Fitch Withdraws iStar Financial's Ratings
Fitch has affirmed and withdrawn the following ratings:
--Issuer Default Rating (IDR) at 'B';
--2012 senior secured tranche A-2 due March 2017 at 'BB/RR1';
--Senior unsecured notes at 'BB-/RR2';
--Convertible senior notes at 'BB-/RR2';
--Preferred stock at 'CCC/RR6'.
The Rating Outlook is Positive.
KEY RATING DRIVERS
The 'B' IDR is driven by lower leverage and material reductions in non-performing loans (NPLs). Further improvements in the company's land and operating property portfolios will likely increase the company's earnings power and cash flows. Stronger performance should be driven by the mild improvement in commercial real estate fundamentals, value stabilization, and financing markets, which increases the likelihood of iStar's borrowers repaying their debt.
Improving Non-Performing Loan Monetizations
The company reduced its gross NPL portfolio 75% from Dec. 31, 2013 to March 31, 2015 through a combination of loans returning to performing status, loan sales and foreclosures. The ability for the company to monetize its NPLs has generated additional cash flow to repay debt and fund new investments. Gross NPLs represented only 8.9% of the total gross loan balance as of March 31, 2015.

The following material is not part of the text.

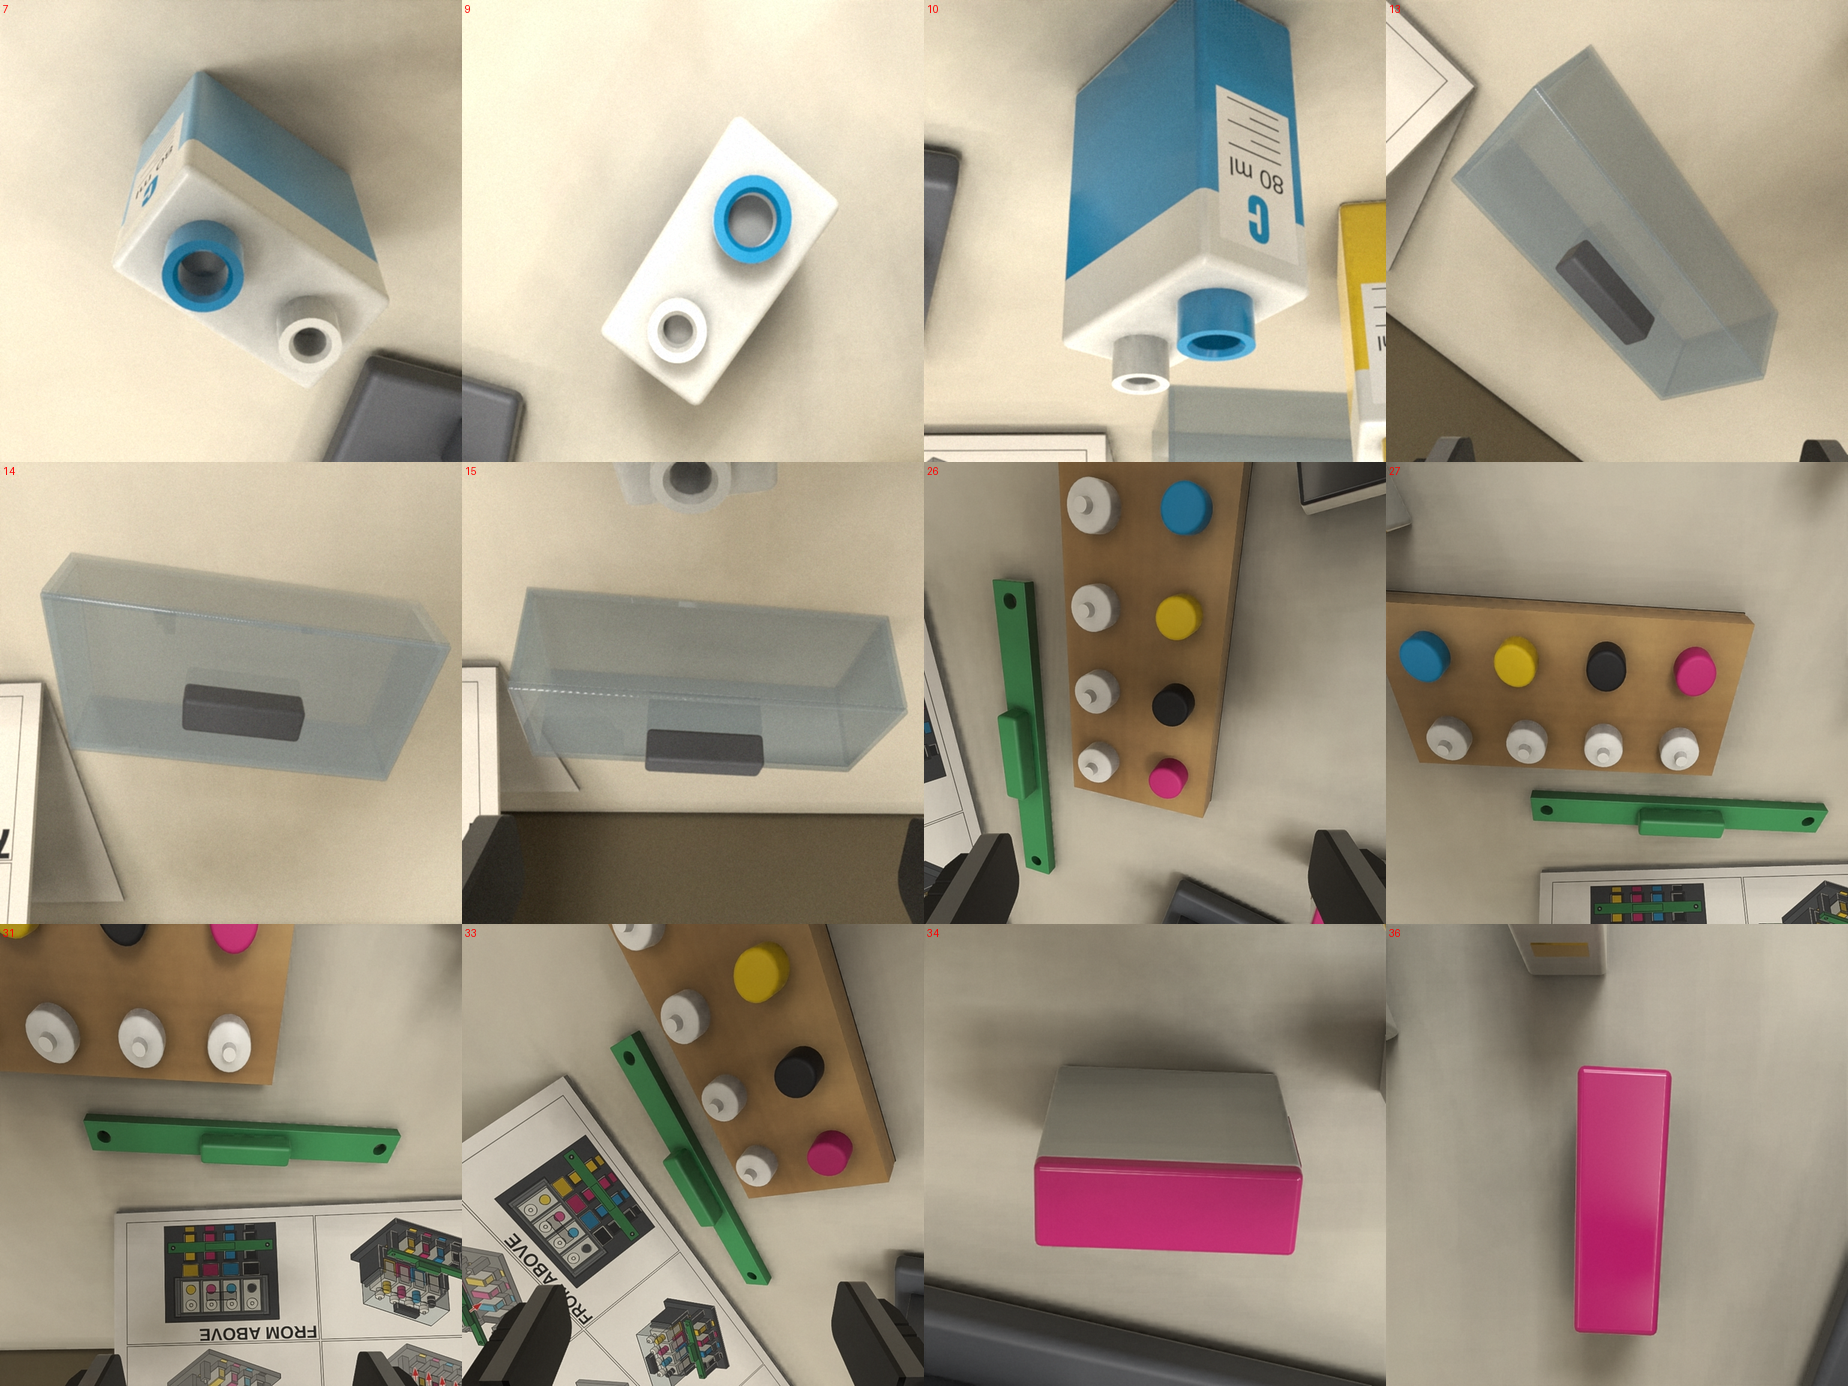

Land Portfolio Currently an Earnings and Leverage Drag
The land segment comprises approximately 29% of the book value of the company's cost value of real estate, but generates minimal revenue and a significant segment loss. The segment is currently a cash flow drain as the company invests capital towards improving the land for development and/or sale.
High Leverage
Despite an improved debt maturity profile due to several 2014 refinancings, the company's leverage on a net debt / recurring EBITDA basis was approximately 10x at March 31, 2015 (15x as of Dec. 31, 2013), due to the weak earnings power of the overall portfolio.
On a net debt / undepreciated equity basis, leverage has stabilized at 2.2x at March 31, 2015 (2.1x as of Dec. 31, 2013 and 2.8x as of Dec. 31, 2012 and 2011, respectively.)
Improving Coverage
Fixed charge coverage was only 1.4x for the TTM ended March 31, 2015, albeit improved compared with 0.8x and 0.8x for both years ended Dec. 31, 2013 and 2012. Fitch expects this ratio to strengthen as the company reduces debt from proceeds of loan resolutions and asset sales and begins to recognize additional GAAP earnings from lease-up of assets within its operating property segment, sales of residential properties and land monetization.
RECOVERIES
While concepts of Fitch's Recovery Rating methodology are considered for all companies, explicit Recovery Ratings are assigned only to those companies with an IDR of 'B+' or below. At the lower IDR levels, there is greater probability of default so the impact of potential recovery prospects on issue-specific ratings becomes more meaningful and is more explicitly reflected in the ratings dispersion relative to the IDR.
The 2012 senior secured tranche A-2 secured credit facility rating of 'BB/RR1', or a three-notch positive differential from iStar's 'B' IDR, is based on Fitch's estimate of outstanding recovery in the 91%-100% range. These obligations represent first-lien security claims on collateral pools comprising primarily performing loans, credit tenant lease assets and operating properties.
The senior unsecured notes and senior convertible notes ratings of 'BB-/RR2' or a two-notch positive differential from iStar's 'B' IDR, are based on Fitch's estimate of superior recovery in the 71% - 90% range based on iStar's current capital structure.
The preferred stock rating of 'CCC/RR6' or a three-notch negative differential from iStar's 'B' IDR, is based on Fitch's estimate of poor recovery based on iStar's current capital structure. Fitch's Recovery Rating criteria provide flexibility for a two- or three-notch negative differential between the IDR and instrument rating. A three-notch negative differential is based on the nature of iStar's perpetual preferred stock - a deeply subordinated security that has weak terms and remedies available both before and after a general corporate default (e.g. no stated maturity, an inability for holders to put the security back to the company, and iStar has the ability to defer dividends indefinitely without triggering a corporate default).
KEY ASSUMPTIONS
--Loan repayments, REO and other asset sales assume monetizations between \$800 - 850 million annually, offset by \$50 million of annual future funding obligations;
--No common stock dividends, as the Company has significant net operating losses, and thus no REIT taxable income for the projection period.